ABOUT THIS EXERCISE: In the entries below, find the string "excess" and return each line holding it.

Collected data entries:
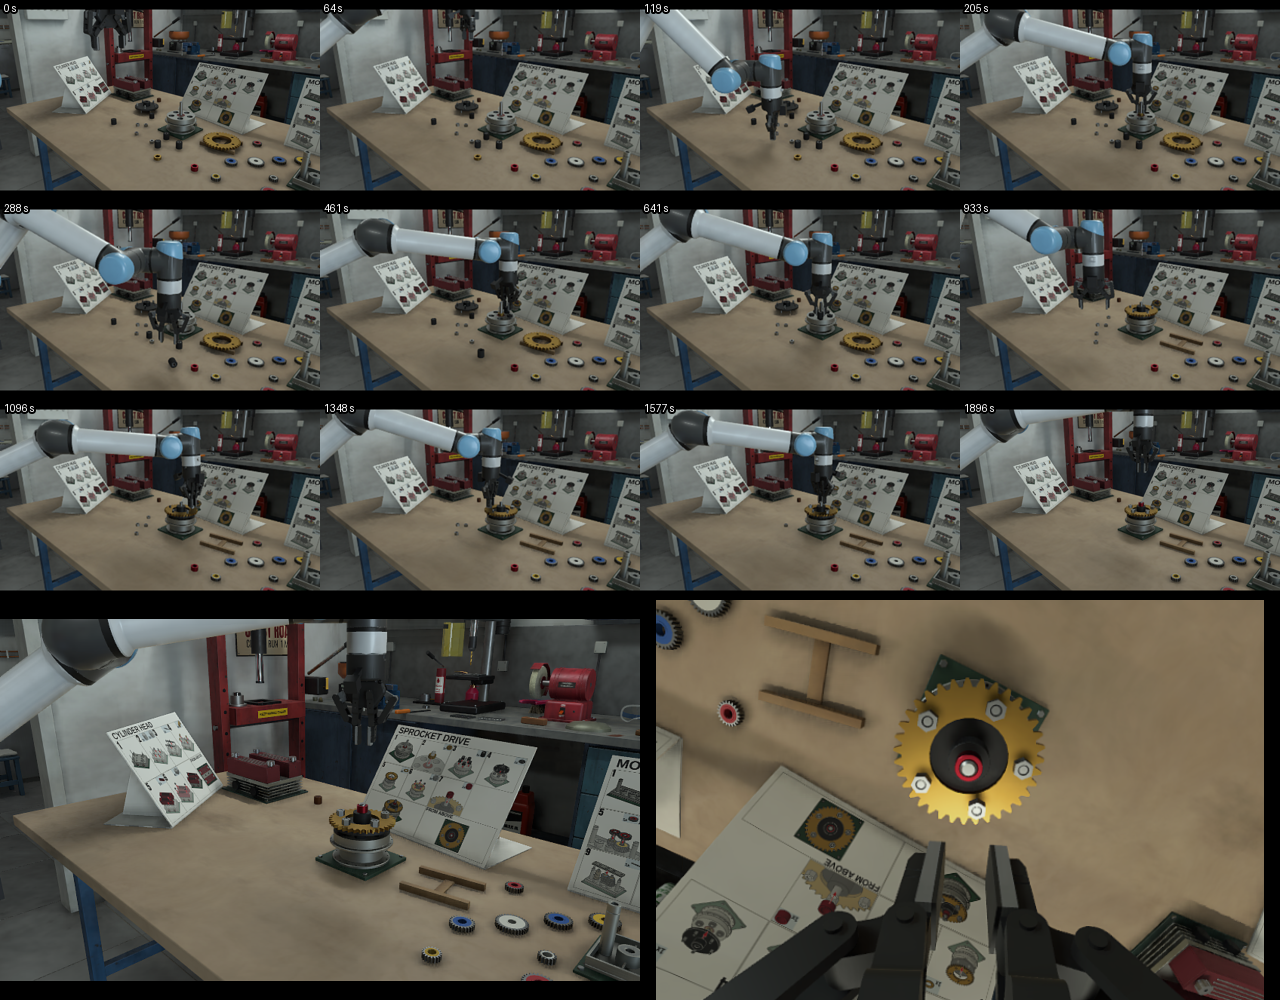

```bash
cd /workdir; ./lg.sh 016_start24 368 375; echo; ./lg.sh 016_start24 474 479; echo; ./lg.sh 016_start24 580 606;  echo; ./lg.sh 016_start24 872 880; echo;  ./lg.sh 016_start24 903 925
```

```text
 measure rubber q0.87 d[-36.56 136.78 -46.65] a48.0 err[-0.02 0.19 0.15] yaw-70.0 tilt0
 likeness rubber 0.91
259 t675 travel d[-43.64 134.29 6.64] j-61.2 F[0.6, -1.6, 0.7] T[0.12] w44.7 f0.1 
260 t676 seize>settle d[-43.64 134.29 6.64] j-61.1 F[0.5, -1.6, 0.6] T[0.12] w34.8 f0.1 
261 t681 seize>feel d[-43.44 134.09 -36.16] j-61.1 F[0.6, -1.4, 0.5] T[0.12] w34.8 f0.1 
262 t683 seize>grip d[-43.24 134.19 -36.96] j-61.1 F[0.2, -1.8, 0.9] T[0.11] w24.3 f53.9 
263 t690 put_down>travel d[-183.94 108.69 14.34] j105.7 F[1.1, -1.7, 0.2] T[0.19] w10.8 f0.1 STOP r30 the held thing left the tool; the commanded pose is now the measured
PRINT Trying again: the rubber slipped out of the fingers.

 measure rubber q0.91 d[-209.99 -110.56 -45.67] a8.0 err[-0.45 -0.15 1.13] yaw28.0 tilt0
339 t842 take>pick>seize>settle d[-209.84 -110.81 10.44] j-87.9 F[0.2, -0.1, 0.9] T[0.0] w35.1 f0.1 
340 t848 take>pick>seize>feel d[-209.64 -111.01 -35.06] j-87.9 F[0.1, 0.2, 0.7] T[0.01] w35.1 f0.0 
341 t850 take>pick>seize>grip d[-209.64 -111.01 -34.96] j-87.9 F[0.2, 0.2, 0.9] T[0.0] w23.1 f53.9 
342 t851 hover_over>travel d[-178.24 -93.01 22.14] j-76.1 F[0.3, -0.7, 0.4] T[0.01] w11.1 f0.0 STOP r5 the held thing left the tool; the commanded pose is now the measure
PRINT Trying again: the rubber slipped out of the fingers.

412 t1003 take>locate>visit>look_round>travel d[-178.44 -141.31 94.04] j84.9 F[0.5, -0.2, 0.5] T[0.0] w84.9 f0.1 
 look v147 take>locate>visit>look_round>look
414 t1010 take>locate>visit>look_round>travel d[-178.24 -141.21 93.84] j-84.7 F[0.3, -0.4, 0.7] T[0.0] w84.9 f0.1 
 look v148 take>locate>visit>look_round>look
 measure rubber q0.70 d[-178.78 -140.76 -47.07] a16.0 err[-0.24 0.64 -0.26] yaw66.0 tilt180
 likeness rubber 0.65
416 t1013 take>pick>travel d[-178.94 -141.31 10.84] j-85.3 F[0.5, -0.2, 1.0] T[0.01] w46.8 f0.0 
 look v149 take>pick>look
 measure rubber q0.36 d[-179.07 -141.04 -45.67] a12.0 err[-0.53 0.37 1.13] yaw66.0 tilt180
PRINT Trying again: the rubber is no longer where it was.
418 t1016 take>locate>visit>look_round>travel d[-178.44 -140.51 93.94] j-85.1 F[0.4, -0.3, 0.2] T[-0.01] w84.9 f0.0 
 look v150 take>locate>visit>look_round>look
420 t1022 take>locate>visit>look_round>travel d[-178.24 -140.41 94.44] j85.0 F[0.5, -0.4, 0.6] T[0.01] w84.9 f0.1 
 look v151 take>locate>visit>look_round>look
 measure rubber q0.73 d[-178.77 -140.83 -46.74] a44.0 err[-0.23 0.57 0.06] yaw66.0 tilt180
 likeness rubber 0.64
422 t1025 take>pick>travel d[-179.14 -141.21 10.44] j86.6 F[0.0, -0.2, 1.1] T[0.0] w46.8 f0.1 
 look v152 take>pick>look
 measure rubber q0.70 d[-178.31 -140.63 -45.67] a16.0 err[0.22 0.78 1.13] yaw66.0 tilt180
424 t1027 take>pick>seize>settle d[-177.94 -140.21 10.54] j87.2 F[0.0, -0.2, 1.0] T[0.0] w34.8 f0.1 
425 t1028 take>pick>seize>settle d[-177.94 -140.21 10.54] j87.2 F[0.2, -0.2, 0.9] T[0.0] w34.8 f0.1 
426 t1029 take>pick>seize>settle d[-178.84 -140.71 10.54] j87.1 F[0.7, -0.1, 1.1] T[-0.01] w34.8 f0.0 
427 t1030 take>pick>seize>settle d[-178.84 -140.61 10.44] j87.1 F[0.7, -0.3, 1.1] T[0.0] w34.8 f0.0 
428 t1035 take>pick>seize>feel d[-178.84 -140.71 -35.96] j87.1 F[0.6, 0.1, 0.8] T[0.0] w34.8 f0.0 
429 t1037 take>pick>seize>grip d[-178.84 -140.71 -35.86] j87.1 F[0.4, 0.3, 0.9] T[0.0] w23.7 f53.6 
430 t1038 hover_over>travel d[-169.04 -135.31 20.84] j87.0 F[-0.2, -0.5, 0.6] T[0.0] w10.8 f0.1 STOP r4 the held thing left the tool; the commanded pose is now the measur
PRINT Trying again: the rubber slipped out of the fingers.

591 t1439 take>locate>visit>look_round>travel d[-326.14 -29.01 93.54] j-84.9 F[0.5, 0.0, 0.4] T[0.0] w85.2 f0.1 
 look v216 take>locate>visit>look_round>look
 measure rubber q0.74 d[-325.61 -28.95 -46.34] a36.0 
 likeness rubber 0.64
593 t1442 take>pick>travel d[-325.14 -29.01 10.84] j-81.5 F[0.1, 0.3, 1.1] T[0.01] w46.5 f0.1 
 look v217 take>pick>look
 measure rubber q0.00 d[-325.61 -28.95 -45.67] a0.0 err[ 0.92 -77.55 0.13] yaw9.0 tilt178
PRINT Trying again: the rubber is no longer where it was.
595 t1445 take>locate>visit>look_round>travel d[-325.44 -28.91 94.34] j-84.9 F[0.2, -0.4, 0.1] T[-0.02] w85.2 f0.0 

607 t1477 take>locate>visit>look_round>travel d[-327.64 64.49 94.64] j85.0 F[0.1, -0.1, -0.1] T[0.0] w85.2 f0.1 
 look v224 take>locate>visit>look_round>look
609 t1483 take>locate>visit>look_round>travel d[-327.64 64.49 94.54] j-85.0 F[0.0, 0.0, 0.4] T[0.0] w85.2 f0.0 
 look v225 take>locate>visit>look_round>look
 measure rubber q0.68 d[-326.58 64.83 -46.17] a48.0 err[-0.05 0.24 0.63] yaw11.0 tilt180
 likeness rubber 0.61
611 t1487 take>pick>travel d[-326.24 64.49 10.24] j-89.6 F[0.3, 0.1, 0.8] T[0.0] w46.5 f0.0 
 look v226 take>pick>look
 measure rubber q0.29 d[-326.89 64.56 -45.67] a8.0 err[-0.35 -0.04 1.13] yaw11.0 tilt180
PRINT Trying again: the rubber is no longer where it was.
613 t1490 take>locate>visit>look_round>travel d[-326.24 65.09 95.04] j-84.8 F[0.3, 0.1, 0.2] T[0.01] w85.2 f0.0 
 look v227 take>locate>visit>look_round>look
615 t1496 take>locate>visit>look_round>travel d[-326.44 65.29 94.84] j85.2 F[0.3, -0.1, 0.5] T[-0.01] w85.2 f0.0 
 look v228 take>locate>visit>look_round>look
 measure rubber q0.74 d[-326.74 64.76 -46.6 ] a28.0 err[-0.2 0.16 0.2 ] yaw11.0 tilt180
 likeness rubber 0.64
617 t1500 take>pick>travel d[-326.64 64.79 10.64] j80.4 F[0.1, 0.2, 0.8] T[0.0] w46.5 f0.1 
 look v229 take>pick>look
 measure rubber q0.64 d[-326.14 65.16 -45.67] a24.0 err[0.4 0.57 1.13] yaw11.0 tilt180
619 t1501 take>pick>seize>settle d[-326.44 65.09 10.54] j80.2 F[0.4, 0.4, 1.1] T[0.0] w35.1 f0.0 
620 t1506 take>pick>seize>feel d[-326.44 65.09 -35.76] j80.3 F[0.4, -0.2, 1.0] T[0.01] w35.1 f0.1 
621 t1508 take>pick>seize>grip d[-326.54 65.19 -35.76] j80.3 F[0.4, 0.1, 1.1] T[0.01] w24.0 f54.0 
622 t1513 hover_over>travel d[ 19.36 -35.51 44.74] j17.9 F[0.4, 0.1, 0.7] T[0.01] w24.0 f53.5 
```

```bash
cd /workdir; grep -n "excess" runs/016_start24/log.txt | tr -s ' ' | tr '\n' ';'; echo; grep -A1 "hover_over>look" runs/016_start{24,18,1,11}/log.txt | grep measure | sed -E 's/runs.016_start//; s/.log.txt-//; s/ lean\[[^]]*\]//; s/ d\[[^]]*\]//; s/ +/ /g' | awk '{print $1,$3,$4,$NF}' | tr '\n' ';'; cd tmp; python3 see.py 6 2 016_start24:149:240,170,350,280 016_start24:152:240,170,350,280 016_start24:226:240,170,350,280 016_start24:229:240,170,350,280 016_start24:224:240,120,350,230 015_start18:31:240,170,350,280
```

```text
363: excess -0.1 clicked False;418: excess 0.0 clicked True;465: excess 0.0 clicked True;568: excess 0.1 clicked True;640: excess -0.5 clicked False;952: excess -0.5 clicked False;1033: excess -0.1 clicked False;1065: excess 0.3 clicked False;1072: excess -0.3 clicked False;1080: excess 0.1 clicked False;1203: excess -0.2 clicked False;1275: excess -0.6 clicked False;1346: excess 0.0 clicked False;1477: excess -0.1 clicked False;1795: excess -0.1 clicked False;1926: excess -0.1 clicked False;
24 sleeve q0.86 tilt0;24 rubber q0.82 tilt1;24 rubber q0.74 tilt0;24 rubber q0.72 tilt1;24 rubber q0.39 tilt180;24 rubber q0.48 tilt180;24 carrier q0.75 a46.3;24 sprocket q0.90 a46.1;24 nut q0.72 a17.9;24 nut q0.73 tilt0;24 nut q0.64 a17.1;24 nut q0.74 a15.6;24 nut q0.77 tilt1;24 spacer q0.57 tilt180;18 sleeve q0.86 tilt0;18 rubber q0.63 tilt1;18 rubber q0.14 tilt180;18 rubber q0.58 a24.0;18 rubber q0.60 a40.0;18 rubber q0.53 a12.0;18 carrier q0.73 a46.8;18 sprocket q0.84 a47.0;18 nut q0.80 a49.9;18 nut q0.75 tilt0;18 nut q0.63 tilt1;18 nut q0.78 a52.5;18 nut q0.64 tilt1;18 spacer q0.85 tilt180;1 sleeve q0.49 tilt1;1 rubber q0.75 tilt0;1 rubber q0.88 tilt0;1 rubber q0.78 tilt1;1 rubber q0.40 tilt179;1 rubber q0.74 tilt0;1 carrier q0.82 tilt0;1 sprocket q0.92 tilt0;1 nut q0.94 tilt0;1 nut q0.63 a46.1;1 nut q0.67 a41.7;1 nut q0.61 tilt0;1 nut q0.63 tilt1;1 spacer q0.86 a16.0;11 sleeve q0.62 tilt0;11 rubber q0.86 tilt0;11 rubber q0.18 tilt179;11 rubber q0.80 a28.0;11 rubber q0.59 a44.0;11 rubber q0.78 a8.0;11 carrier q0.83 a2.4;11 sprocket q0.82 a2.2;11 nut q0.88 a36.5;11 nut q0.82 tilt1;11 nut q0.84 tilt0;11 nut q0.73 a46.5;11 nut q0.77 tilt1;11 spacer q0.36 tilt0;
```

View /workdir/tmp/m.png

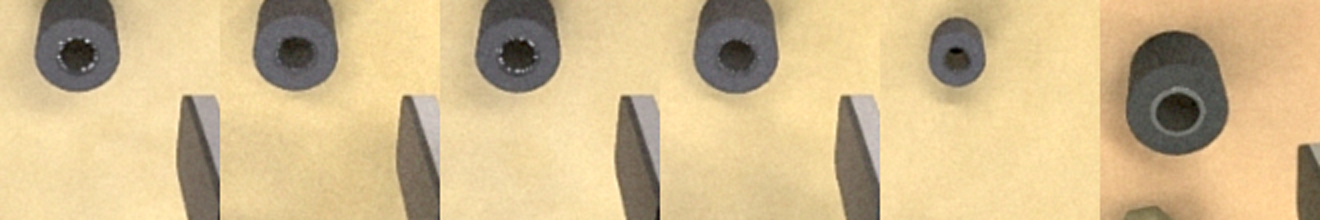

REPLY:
cd /workdir; grep -n "excess" runs/016_start24/log.txt | tr -s ' ' | tr '\n' ';'; echo; grep -A1 "hover_over>look" runs/016_start{24,18,1,11}/log.txt | grep measure | sed -E 's/runs.016_start//; s/.log.txt-//; s/ lean\[[^]]*\]//; s/ d\[[^]]*\]//; s/ +/ /g' | awk '{print $1,$3,$4,$NF}' | tr '\n' ';'; cd tmp; python3 see.py 6 2 016_start24:149:240,170,350,280 016_start24:152:240,170,350,280 016_start24:226:240,170,350,280 016_start24:229:240,170,350,280 016_start24:224:240,120,350,230 015_start18:31:240,170,350,280
363: excess -0.1 clicked False;418: excess 0.0 clicked True;465: excess 0.0 clicked True;568: excess 0.1 clicked True;640: excess -0.5 clicked False;952: excess -0.5 clicked False;1033: excess -0.1 clicked False;1065: excess 0.3 clicked False;1072: excess -0.3 clicked False;1080: excess 0.1 clicked False;1203: excess -0.2 clicked False;1275: excess -0.6 clicked False;1346: excess 0.0 clicked False;1477: excess -0.1 clicked False;1795: excess -0.1 clicked False;1926: excess -0.1 clicked False;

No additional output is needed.